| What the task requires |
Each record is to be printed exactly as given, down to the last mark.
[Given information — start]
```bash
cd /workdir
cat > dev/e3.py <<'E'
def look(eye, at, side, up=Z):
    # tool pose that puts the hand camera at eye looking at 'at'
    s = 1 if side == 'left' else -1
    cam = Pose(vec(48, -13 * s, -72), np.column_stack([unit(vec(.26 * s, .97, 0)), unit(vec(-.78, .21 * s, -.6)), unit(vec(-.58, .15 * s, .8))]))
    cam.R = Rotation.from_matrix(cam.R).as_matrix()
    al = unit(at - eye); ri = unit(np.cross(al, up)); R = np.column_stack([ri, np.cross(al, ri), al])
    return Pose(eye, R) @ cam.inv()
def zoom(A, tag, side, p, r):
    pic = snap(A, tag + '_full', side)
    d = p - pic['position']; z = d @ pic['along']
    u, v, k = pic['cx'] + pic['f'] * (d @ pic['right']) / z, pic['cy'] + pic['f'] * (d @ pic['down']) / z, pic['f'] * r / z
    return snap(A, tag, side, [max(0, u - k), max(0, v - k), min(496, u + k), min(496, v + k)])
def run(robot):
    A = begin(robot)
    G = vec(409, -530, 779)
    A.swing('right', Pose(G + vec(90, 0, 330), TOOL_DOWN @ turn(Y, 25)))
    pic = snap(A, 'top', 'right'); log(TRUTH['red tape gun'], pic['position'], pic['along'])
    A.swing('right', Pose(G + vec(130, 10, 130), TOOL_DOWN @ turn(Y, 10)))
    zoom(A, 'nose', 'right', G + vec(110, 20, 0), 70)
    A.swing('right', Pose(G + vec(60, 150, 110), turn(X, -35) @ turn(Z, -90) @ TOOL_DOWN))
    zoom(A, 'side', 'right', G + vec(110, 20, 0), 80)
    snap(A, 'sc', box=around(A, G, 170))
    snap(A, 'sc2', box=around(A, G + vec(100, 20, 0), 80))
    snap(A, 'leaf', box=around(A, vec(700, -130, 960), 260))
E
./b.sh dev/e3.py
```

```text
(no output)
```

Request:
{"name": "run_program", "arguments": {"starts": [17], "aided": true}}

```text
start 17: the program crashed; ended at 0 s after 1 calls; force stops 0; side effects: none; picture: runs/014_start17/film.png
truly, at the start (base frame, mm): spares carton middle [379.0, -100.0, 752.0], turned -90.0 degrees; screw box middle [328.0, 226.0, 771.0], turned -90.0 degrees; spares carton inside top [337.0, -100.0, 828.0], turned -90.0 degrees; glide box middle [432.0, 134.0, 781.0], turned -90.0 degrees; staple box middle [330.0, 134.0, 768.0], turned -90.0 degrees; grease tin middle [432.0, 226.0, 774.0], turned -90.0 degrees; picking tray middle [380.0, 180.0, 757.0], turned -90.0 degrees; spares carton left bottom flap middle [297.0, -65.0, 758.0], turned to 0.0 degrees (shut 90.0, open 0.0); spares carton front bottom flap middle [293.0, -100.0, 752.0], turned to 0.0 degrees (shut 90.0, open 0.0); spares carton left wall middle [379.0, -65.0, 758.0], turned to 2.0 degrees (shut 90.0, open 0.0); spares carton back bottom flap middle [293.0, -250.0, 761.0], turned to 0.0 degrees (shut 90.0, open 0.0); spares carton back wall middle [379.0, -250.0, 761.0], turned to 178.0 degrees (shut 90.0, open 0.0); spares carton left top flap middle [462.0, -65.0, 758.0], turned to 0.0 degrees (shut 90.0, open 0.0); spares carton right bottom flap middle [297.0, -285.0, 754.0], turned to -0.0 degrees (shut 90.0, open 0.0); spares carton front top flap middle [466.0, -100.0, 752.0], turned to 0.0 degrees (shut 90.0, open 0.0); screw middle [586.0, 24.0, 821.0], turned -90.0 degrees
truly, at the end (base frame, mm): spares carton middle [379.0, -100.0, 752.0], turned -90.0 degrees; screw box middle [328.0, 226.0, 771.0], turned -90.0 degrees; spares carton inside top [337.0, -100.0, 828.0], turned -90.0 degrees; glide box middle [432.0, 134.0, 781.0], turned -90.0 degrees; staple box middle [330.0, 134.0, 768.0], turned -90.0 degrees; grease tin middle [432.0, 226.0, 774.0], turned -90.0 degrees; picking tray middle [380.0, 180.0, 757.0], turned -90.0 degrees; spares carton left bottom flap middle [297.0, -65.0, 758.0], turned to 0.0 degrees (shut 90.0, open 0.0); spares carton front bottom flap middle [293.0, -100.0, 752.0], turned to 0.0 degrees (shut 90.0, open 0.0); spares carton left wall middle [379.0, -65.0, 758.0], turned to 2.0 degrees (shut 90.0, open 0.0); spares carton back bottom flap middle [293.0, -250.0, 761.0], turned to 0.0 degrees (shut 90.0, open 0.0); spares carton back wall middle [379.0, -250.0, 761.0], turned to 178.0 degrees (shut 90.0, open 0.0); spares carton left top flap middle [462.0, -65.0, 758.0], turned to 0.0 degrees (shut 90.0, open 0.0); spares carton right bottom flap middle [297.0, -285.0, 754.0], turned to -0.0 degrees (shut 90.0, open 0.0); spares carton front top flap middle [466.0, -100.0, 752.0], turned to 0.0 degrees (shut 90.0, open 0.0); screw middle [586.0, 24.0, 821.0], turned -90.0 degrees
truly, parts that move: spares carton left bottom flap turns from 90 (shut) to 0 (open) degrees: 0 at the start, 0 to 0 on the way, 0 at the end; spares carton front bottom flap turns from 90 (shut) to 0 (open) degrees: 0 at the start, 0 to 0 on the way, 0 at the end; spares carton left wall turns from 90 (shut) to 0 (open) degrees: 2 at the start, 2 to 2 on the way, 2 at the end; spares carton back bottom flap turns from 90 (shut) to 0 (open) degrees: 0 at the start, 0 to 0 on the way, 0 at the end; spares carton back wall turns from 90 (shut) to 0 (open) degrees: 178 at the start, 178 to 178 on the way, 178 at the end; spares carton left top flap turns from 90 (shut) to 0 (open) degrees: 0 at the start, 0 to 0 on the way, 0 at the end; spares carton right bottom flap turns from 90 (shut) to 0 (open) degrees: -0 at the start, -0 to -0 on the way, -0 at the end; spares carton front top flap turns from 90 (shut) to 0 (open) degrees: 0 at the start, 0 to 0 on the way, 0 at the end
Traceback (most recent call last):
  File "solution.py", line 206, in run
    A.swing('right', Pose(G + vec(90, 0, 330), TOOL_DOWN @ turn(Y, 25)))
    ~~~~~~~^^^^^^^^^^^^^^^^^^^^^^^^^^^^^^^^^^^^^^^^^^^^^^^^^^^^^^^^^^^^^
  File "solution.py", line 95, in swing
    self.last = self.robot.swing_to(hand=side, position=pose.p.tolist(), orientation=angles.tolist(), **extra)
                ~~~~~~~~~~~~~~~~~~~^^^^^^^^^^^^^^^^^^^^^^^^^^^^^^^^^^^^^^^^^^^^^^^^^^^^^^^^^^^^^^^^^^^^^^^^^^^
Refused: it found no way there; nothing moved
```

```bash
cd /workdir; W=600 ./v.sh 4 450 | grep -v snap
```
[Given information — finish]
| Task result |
```bash
cd /workdir
cat > dev/e3.py <<'E'
def look(eye, at, side, up=Z):
    # tool pose that puts the hand camera at eye looking at 'at'
    s = 1 if side == 'left' else -1
    cam = Pose(vec(48, -13 * s, -72), np.column_stack([unit(vec(.26 * s, .97, 0)), unit(vec(-.78, .21 * s, -.6)), unit(vec(-.58, .15 * s, .8))]))
    cam.R = Rotation.from_matrix(cam.R).as_matrix()
    al = unit(at - eye); ri = unit(np.cross(al, up)); R = np.column_stack([ri, np.cross(al, ri), al])
    return Pose(eye, R) @ cam.inv()
def zoom(A, tag, side, p, r):
    pic = snap(A, tag + '_full', side)
    d = p - pic['position']; z = d @ pic['along']
    u, v, k = pic['cx'] + pic['f'] * (d @ pic['right']) / z, pic['cy'] + pic['f'] * (d @ pic['down']) / z, pic['f'] * r / z
    return snap(A, tag, side, [max(0, u - k), max(0, v - k), min(496, u + k), min(496, v + k)])
def run(robot):
    A = begin(robot)
    G = vec(409, -530, 779)
    A.swing('right', Pose(G + vec(90, 0, 330), TOOL_DOWN @ turn(Y, 25)))
    pic = snap(A, 'top', 'right'); log(TRUTH['red tape gun'], pic['position'], pic['along'])
    A.swing('right', Pose(G + vec(130, 10, 130), TOOL_DOWN @ turn(Y, 10)))
    zoom(A, 'nose', 'right', G + vec(110, 20, 0), 70)
    A.swing('right', Pose(G + vec(60, 150, 110), turn(X, -35) @ turn(Z, -90) @ TOOL_DOWN))
    zoom(A, 'side', 'right', G + vec(110, 20, 0), 80)
    snap(A, 'sc', box=around(A, G, 170))
    snap(A, 'sc2', box=around(A, G + vec(100, 20, 0), 80))
    snap(A, 'leaf', box=around(A, vec(700, -130, 960), 260))
E
./b.sh dev/e3.py
```

```text
(no output)
```

Request:
{"name": "run_program", "arguments": {"starts": [17], "aided": true}}

```text
start 17: the program crashed; ended at 0 s after 1 calls; force stops 0; side effects: none; picture: runs/014_start17/film.png
truly, at the start (base frame, mm): spares carton middle [379.0, -100.0, 752.0], turned -90.0 degrees; screw box middle [328.0, 226.0, 771.0], turned -90.0 degrees; spares carton inside top [337.0, -100.0, 828.0], turned -90.0 degrees; glide box middle [432.0, 134.0, 781.0], turned -90.0 degrees; staple box middle [330.0, 134.0, 768.0], turned -90.0 degrees; grease tin middle [432.0, 226.0, 774.0], turned -90.0 degrees; picking tray middle [380.0, 180.0, 757.0], turned -90.0 degrees; spares carton left bottom flap middle [297.0, -65.0, 758.0], turned to 0.0 degrees (shut 90.0, open 0.0); spares carton front bottom flap middle [293.0, -100.0, 752.0], turned to 0.0 degrees (shut 90.0, open 0.0); spares carton left wall middle [379.0, -65.0, 758.0], turned to 2.0 degrees (shut 90.0, open 0.0); spares carton back bottom flap middle [293.0, -250.0, 761.0], turned to 0.0 degrees (shut 90.0, open 0.0); spares carton back wall middle [379.0, -250.0, 761.0], turned to 178.0 degrees (shut 90.0, open 0.0); spares carton left top flap middle [462.0, -65.0, 758.0], turned to 0.0 degrees (shut 90.0, open 0.0); spares carton right bottom flap middle [297.0, -285.0, 754.0], turned to -0.0 degrees (shut 90.0, open 0.0); spares carton front top flap middle [466.0, -100.0, 752.0], turned to 0.0 degrees (shut 90.0, open 0.0); screw middle [586.0, 24.0, 821.0], turned -90.0 degrees
truly, at the end (base frame, mm): spares carton middle [379.0, -100.0, 752.0], turned -90.0 degrees; screw box middle [328.0, 226.0, 771.0], turned -90.0 degrees; spares carton inside top [337.0, -100.0, 828.0], turned -90.0 degrees; glide box middle [432.0, 134.0, 781.0], turned -90.0 degrees; staple box middle [330.0, 134.0, 768.0], turned -90.0 degrees; grease tin middle [432.0, 226.0, 774.0], turned -90.0 degrees; picking tray middle [380.0, 180.0, 757.0], turned -90.0 degrees; spares carton left bottom flap middle [297.0, -65.0, 758.0], turned to 0.0 degrees (shut 90.0, open 0.0); spares carton front bottom flap middle [293.0, -100.0, 752.0], turned to 0.0 degrees (shut 90.0, open 0.0); spares carton left wall middle [379.0, -65.0, 758.0], turned to 2.0 degrees (shut 90.0, open 0.0); spares carton back bottom flap middle [293.0, -250.0, 761.0], turned to 0.0 degrees (shut 90.0, open 0.0); spares carton back wall middle [379.0, -250.0, 761.0], turned to 178.0 degrees (shut 90.0, open 0.0); spares carton left top flap middle [462.0, -65.0, 758.0], turned to 0.0 degrees (shut 90.0, open 0.0); spares carton right bottom flap middle [297.0, -285.0, 754.0], turned to -0.0 degrees (shut 90.0, open 0.0); spares carton front top flap middle [466.0, -100.0, 752.0], turned to 0.0 degrees (shut 90.0, open 0.0); screw middle [586.0, 24.0, 821.0], turned -90.0 degrees
truly, parts that move: spares carton left bottom flap turns from 90 (shut) to 0 (open) degrees: 0 at the start, 0 to 0 on the way, 0 at the end; spares carton front bottom flap turns from 90 (shut) to 0 (open) degrees: 0 at the start, 0 to 0 on the way, 0 at the end; spares carton left wall turns from 90 (shut) to 0 (open) degrees: 2 at the start, 2 to 2 on the way, 2 at the end; spares carton back bottom flap turns from 90 (shut) to 0 (open) degrees: 0 at the start, 0 to 0 on the way, 0 at the end; spares carton back wall turns from 90 (shut) to 0 (open) degrees: 178 at the start, 178 to 178 on the way, 178 at the end; spares carton left top flap turns from 90 (shut) to 0 (open) degrees: 0 at the start, 0 to 0 on the way, 0 at the end; spares carton right bottom flap turns from 90 (shut) to 0 (open) degrees: -0 at the start, -0 to -0 on the way, -0 at the end; spares carton front top flap turns from 90 (shut) to 0 (open) degrees: 0 at the start, 0 to 0 on the way, 0 at the end
Traceback (most recent call last):
  File "solution.py", line 206, in run
    A.swing('right', Pose(G + vec(90, 0, 330), TOOL_DOWN @ turn(Y, 25)))
    ~~~~~~~^^^^^^^^^^^^^^^^^^^^^^^^^^^^^^^^^^^^^^^^^^^^^^^^^^^^^^^^^^^^^
  File "solution.py", line 95, in swing
    self.last = self.robot.swing_to(hand=side, position=pose.p.tolist(), orientation=angles.tolist(), **extra)
                ~~~~~~~~~~~~~~~~~~~^^^^^^^^^^^^^^^^^^^^^^^^^^^^^^^^^^^^^^^^^^^^^^^^^^^^^^^^^^^^^^^^^^^^^^^^^^^
Refused: it found no way there; nothing moved
```

```bash
cd /workdir; W=600 ./v.sh 4 450 | grep -v snap
```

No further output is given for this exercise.